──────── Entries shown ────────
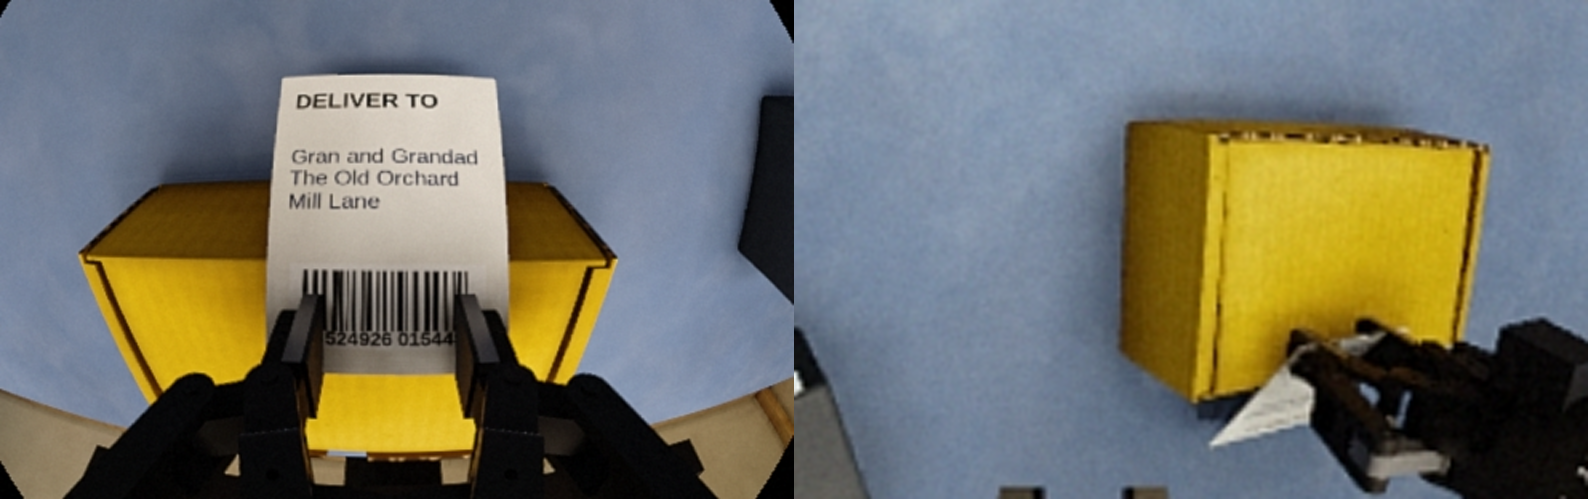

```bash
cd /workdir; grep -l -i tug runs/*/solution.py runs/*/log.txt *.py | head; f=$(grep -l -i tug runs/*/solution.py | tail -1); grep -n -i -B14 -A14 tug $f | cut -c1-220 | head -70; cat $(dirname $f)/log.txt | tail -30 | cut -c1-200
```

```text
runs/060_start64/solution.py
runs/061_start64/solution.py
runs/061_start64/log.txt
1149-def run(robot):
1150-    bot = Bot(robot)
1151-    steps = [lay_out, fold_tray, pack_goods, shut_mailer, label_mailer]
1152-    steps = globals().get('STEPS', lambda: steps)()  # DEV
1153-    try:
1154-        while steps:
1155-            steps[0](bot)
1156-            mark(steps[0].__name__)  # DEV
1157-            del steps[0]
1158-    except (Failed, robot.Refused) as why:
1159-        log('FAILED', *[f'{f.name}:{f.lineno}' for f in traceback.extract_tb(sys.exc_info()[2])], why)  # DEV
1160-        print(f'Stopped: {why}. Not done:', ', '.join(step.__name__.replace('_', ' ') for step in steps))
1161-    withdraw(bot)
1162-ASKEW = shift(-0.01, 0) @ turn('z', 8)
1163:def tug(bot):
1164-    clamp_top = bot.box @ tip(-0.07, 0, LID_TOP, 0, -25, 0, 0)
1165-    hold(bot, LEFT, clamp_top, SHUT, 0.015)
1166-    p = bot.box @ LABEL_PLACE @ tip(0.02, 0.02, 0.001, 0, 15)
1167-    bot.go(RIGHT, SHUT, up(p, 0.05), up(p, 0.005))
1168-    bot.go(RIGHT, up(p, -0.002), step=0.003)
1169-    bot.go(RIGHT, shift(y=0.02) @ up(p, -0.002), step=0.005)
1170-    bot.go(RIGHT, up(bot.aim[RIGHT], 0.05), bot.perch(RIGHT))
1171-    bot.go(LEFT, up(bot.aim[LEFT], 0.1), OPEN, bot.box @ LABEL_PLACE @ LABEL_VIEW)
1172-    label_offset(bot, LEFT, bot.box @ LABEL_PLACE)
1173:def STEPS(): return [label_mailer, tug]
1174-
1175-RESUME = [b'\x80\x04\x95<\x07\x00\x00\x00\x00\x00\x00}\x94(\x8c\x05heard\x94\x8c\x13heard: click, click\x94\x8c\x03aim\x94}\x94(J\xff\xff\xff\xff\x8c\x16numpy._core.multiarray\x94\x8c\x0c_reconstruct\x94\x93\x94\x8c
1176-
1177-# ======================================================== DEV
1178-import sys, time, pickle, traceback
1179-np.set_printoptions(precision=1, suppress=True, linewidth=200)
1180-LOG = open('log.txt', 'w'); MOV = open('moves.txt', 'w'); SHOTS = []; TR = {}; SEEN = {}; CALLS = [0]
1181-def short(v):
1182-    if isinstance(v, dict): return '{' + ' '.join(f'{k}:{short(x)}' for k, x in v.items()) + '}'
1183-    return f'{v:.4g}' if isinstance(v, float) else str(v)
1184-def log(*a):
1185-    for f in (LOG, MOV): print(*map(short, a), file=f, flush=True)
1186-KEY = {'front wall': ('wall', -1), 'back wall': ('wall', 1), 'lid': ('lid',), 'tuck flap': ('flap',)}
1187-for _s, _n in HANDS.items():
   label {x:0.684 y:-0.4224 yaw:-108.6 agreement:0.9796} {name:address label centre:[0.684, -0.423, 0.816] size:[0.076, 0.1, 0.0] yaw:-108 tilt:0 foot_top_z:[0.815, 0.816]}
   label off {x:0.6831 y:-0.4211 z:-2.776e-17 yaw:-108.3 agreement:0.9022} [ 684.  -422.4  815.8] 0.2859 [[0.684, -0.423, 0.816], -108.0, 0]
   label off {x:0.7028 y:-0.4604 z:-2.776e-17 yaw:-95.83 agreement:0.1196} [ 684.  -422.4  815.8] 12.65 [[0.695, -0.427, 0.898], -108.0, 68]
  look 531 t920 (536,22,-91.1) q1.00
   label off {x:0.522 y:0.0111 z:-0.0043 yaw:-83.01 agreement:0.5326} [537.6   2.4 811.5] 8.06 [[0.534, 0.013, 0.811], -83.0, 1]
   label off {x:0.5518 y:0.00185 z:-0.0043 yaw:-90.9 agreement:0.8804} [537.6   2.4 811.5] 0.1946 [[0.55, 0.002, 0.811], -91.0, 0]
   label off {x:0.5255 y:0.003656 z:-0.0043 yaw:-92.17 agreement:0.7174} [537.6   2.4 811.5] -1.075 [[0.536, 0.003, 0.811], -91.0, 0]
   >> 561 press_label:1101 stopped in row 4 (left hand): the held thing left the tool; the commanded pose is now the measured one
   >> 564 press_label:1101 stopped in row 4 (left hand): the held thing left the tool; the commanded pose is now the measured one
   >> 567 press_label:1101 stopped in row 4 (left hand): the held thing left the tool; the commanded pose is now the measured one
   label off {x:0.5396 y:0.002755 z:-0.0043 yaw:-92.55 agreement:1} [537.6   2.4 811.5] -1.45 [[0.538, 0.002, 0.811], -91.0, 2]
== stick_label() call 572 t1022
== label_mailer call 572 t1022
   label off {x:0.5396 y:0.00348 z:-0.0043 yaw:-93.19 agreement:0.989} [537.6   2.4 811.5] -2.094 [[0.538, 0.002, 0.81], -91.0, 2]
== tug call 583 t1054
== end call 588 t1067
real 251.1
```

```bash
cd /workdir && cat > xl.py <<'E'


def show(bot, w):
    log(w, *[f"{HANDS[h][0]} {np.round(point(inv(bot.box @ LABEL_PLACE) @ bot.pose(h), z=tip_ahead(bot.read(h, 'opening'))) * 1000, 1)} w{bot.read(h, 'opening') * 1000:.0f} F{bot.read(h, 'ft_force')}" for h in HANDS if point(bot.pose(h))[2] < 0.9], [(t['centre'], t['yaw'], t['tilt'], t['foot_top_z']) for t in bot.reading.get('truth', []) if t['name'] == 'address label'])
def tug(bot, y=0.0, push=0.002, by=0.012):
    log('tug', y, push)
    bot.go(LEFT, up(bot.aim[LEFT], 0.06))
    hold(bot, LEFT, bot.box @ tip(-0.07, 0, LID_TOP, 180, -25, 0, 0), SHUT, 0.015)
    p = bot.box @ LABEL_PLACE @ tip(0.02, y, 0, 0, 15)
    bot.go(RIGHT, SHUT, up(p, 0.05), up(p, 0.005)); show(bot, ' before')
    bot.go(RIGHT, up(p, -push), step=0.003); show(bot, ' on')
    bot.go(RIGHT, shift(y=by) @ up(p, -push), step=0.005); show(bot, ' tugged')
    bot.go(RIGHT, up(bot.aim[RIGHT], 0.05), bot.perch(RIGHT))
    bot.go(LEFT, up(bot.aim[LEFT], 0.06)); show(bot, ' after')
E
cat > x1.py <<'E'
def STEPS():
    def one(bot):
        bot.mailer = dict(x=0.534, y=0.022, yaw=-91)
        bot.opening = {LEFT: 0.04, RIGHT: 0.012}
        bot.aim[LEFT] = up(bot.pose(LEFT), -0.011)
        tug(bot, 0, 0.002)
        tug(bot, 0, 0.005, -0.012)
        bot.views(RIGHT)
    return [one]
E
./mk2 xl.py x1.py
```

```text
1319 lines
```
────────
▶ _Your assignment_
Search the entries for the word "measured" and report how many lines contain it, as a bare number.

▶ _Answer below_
3